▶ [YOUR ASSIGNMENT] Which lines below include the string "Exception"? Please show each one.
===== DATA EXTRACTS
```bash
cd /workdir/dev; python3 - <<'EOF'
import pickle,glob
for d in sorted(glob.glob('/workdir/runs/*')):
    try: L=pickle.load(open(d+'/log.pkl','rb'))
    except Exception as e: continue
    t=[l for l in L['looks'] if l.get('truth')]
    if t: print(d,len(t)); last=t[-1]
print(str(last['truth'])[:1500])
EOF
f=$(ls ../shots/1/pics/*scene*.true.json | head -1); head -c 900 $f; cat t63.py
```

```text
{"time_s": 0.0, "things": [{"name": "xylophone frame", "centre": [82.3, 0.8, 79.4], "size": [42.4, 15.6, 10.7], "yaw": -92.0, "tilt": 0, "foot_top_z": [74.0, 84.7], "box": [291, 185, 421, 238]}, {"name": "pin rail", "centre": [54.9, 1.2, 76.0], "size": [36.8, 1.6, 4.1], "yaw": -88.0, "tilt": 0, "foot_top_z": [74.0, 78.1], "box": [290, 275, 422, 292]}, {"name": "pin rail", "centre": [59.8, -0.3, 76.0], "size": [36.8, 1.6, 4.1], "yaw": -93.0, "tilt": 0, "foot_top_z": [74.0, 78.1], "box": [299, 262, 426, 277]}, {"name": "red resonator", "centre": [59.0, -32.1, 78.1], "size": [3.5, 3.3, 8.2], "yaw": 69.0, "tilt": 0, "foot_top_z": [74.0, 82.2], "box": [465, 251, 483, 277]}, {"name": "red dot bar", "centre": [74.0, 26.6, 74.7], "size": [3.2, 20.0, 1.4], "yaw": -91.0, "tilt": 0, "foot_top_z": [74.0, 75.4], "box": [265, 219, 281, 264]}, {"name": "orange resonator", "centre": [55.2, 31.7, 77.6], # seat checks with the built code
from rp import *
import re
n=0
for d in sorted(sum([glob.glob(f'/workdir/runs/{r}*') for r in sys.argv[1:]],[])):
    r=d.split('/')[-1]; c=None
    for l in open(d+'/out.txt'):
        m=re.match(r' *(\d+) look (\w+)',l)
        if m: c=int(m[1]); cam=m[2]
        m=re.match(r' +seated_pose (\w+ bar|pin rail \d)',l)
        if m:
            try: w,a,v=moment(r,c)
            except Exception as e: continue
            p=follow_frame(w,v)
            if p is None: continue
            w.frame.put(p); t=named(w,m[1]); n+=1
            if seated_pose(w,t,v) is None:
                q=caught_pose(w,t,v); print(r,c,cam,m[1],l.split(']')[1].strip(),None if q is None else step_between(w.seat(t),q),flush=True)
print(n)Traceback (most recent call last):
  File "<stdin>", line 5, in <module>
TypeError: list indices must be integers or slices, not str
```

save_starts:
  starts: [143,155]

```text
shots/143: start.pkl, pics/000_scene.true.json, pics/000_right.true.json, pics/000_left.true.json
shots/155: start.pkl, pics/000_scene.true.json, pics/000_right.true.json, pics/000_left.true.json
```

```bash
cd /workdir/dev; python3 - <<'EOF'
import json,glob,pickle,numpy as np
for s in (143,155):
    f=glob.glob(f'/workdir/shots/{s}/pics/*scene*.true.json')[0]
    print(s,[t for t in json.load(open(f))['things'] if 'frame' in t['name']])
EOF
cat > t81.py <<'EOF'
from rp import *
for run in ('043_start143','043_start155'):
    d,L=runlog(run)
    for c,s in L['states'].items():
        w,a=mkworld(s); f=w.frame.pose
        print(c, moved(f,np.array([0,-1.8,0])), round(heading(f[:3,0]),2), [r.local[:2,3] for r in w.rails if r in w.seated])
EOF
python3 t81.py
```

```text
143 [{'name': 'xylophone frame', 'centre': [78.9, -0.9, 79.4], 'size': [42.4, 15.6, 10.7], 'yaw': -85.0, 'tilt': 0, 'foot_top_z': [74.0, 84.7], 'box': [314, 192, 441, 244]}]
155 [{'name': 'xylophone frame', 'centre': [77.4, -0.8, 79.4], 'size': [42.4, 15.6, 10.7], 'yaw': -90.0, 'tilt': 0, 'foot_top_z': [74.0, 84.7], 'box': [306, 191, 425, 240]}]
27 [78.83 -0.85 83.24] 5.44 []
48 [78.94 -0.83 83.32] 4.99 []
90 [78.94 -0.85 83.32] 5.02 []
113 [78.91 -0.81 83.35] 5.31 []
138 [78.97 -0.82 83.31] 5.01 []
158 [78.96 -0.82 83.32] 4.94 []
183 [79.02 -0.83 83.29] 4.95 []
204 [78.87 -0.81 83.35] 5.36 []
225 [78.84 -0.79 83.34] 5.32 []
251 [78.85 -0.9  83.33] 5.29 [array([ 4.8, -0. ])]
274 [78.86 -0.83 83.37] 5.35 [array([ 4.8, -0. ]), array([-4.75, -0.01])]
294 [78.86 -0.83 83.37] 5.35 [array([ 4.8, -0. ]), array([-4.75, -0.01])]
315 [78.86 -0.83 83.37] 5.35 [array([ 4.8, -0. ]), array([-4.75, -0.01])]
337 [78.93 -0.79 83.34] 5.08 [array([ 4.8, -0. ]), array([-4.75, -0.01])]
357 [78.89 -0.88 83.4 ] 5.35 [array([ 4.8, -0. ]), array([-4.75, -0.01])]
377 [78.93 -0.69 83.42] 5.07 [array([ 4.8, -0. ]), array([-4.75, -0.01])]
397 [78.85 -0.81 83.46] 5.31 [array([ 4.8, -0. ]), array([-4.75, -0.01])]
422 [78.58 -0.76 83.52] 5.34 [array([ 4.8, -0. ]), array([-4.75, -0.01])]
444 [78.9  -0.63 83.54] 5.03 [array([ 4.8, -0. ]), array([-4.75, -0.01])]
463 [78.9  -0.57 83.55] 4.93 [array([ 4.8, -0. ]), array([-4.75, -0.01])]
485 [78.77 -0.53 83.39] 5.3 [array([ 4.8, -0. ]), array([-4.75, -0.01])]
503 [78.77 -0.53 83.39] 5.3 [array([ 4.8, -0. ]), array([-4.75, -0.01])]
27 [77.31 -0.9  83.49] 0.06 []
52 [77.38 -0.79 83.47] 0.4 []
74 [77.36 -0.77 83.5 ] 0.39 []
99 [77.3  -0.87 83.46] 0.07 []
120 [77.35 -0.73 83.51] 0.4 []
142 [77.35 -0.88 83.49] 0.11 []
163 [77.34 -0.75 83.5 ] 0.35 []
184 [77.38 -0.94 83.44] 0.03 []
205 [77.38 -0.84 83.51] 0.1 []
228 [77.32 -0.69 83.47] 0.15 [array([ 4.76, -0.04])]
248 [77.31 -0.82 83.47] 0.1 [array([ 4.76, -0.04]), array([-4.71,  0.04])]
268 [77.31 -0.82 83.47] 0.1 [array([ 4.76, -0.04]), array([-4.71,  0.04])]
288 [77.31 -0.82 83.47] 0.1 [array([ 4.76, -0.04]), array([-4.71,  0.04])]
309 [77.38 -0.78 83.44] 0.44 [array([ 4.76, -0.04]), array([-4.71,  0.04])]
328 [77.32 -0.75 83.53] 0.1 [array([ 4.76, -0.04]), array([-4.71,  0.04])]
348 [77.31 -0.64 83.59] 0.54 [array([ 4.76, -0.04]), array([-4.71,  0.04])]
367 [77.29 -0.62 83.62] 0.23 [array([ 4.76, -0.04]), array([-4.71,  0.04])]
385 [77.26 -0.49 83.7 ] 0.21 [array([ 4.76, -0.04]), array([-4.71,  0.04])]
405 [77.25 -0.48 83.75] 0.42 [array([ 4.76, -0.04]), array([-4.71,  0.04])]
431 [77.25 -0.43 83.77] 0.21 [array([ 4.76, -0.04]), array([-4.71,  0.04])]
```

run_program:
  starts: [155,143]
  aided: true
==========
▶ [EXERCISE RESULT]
    except Exception as e: continue
            except Exception as e: continue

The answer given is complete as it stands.